Abbie s'est faufilée discrètement à mes côtés. Ses grands yeux noirs m'observent. Là où Tobias est un grand naïf, Abigaël est d'une clairvoyance effrayante. Je n'ai pas besoin de lui répondre, elle n'a eu qu'à se plonger dans mes iris de glace pour avoir sa réponse. Elle lève un sourcil interrogateur. Ça sera sa seule invitation à en dire plus si je le souhaite. Sinon, elle laissera tomber. Elle n'aime pas se mêler des histoires des autres, comme moi. Je prends le temps de la réflexion. Les impliquer n'est pas anodin, je dois pouvoir leur faire entièrement confiance. Au sein de Beauxbâtons, ce sont les deux seuls qui se rapprochent le plus d'amis à mes yeux. Ça sera notre épreuve du feu, en quelque sorte.
- J'ai besoin de votre aide, dis-je finalement.
Tobias fait de grands yeux et saute de joie en lançant son poing en l'air comme pour souligner une victoire. J'ai du mal à comprendre son enthousiasme mais il m'arrache tout de même un vrai sourire amusé. Abbie, elle, se contente de hocher la tête avec sérieux. Les deux acceptent sans même connaître l'envers du décor.
Drian Vaillant
7ᵉ année, Délégué, Ogme
2. Les préparatifs
Maintenant que j'ai rallié mes deux copains à ma cause et que je leur ai expliqué mon plan qu'ils ont, à ma grande surprise, solidifié grâce à des idées pertinentes, il est temps de commencer les préparatifs qui s'annoncent non des moindre. Chacun d'entre nous a sa mission : Tobias doit convaincre la statue que l'on a ciblée ou en trouver une autre consentante pour participer à notre plan, Abbie doit trouver le meilleur moyen d'appâter ma sœur et moi je dois convaincre Madame Yapara de faire une bulle de silence à un des endroits stratégiques que l'on a définis. On s'est pris une marge de manœuvre et on adaptera le plan en fonction de nos résultats respectifs.
Comme l'endroit où se déroulera notre plan est primordial pour définir le reste, je suis le premier à me lancer vraiment tandis que les deux autres font des repérages furtifs. Convaincre la professeure de guérison ne sera pas trop compliqué je pense, elle nous encourage à nous entraîner. Le plus difficile restera de l'amener vers le lieu qui nous semblait idéal. Un coin de couloir avec une statue déjà présente et pas énormément fréquenté. Juste ce qu'il faut pour justifier l'exercice et pour trouver un moment tranquille pour piéger Natacha. Je me présente devant elle avec tous les arguments en main. Malheureusement, l'adulte ne l'entend pas de cette oreille. Si elle est d'accord pour réaliser la bulle, ça sera au mieux sur un coin de rempart. On devra se contenter de ça. Quand je serai prêt à commencer, je devrai revenir la voir.

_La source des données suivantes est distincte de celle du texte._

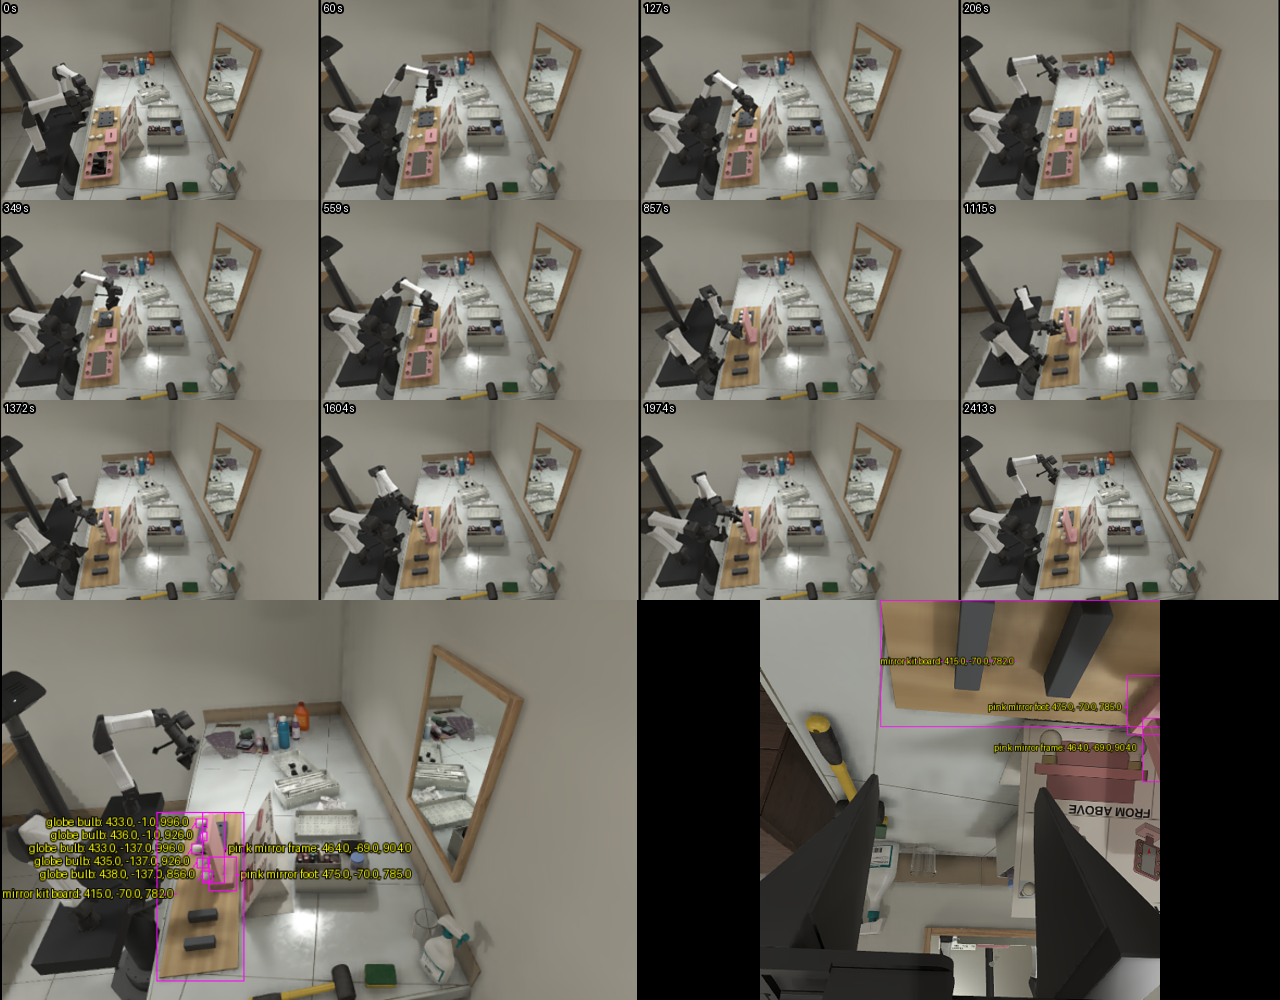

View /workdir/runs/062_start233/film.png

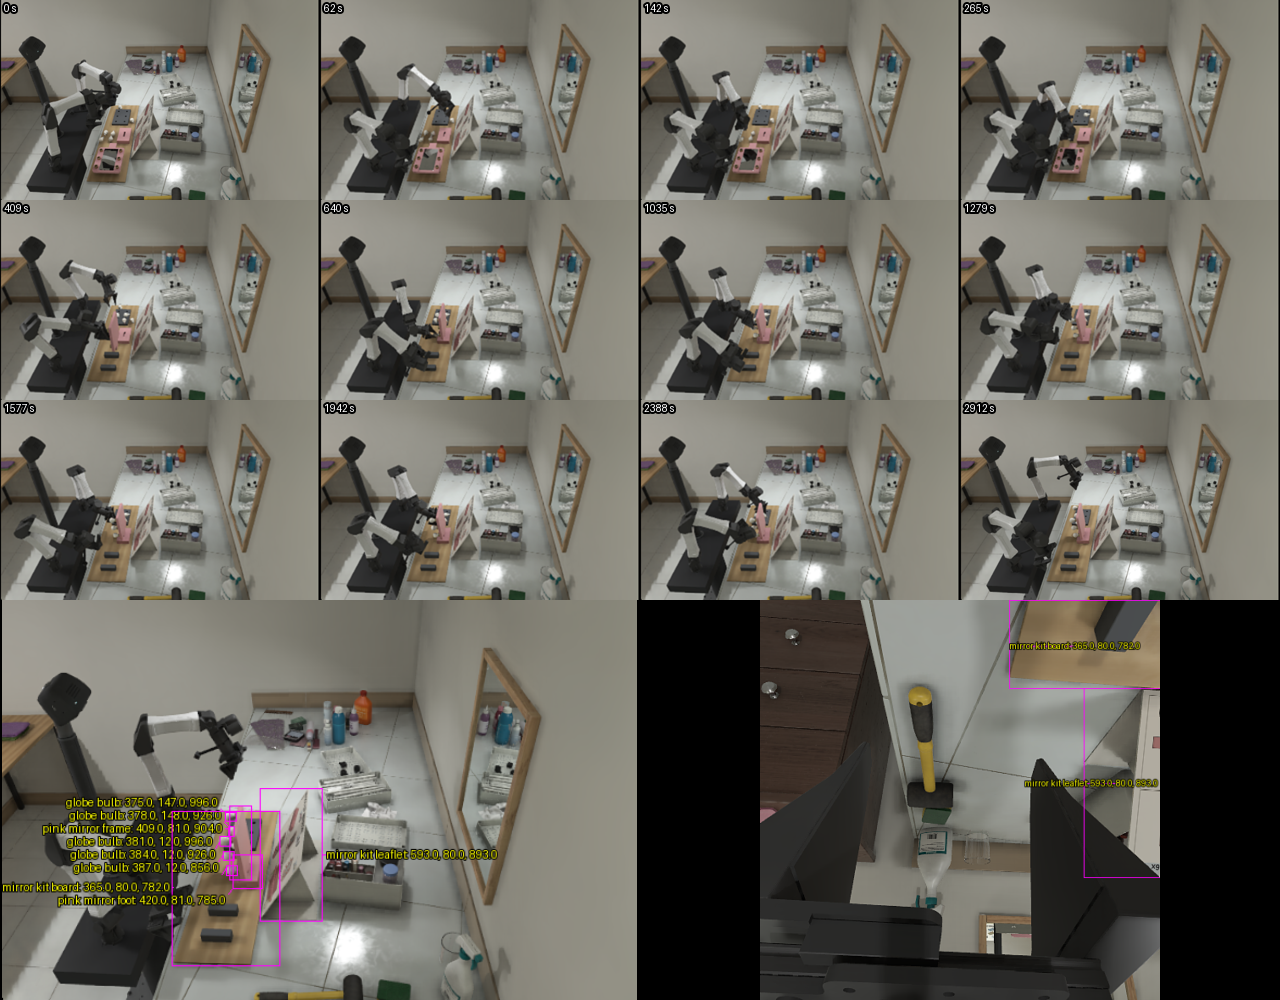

Je m'en retourne auprès de mes compagnons du crime pour leur annoncer la nouvelle.
- Il n'y a pas tout le temps des statues sur les remparts, surtout en hiver, elles s'y gèlent la peinture, fait remarquer Tobias content de sa blague.
- C'est vrai, j'acquiesce. Il va falloir être très convainquant pour que l'une d'entre elle accepte de nous aider.
Un sourire énigmatique passe sur le visage du rouquin. Il a une idée en tête et bizarrement, je ne préfère pas savoir quoi.
- C'est un avantage pour attirer Natacha par contre, annonce Abigaël.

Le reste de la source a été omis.